Susceptibility-weighted image shows extensive microhemorrhage (arrows) consistent with diffuse axonal injury—a brain injury in which damage in the form of extensive lesions in white matter tracts occurs over a widespread area—in a 25-year-old man with blast-related mild TBI. (Photo courtesy of Radiological Society of North America)

A recent MRI study suggests the presence of “brain scars” in a high percentage of active duty military personnel who experienced a mild traumatic brain injury (MTBI) on the battlefield.

In the study, which recently appeared online in the journal Radiology, Gerard Riedy, MD, PhD, from the National Intrepid Center of Excellence (NICoE) at the Walter Reed National Military Medical Center in Bethesda, Md, and others on his research team used MRI to study 834 military service members with MTBI related to blast injuries. Slightly more than 84% of the patients reported one or more blast-related incidents, and 63% reported loss of consciousness at the time of injury.

The MRI scans revealed the presence of white matter T2 hyperintensities, which can be thought of as brain scars, in 52% of the MTBI patients, explains a media release from the Radiological Society of North America.

“We were really surprised to see so much damage to the brain in the MTBI patients,”Riedy says in the release. “It’s expected that people with MTBI should have normal MRI results, yet more than 50% had these abnormalities.”

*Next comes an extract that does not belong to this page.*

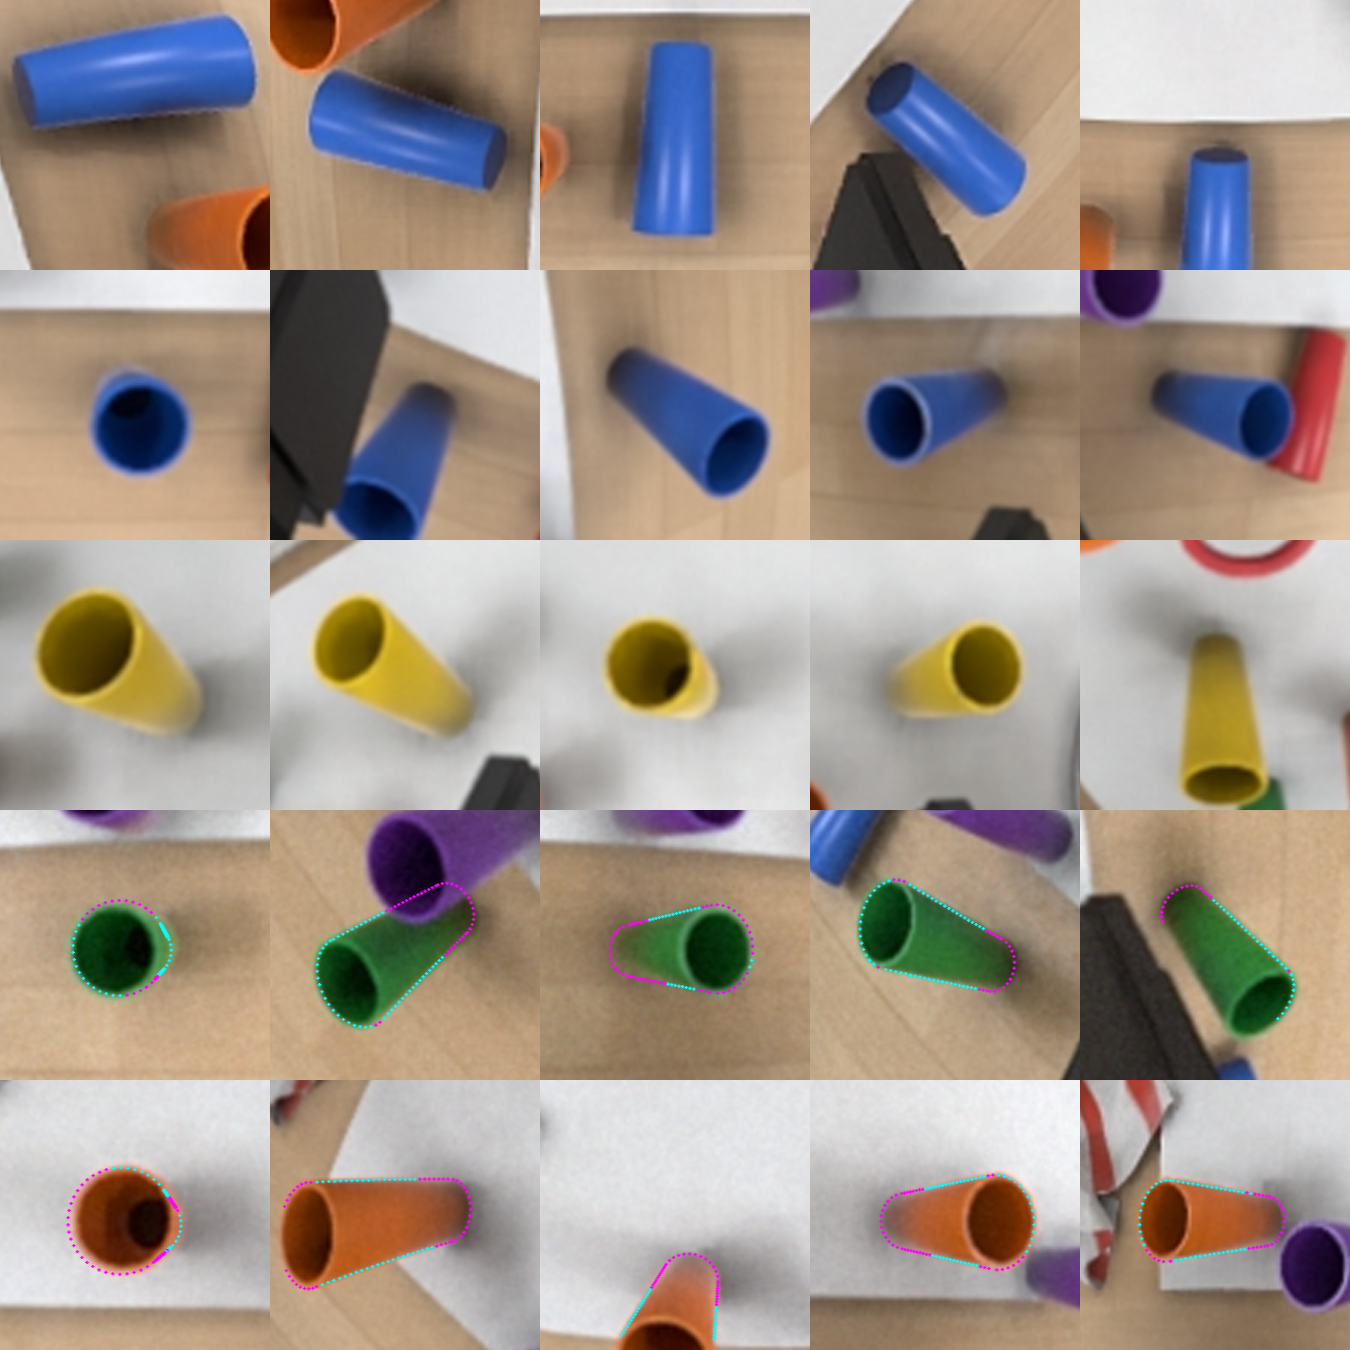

Pituitary abnormalities were identified in almost one-third of MTBI patients, the release continues.

Riedy notes in the release that these findings are just the tip of the iceberg. “We have several more papers coming up that build on these findings and look at brain function, brain wiring, connectivity and perfusion, or brain blood flow,” he says.

Source(s): Radiological Society of North America, EurekAlert]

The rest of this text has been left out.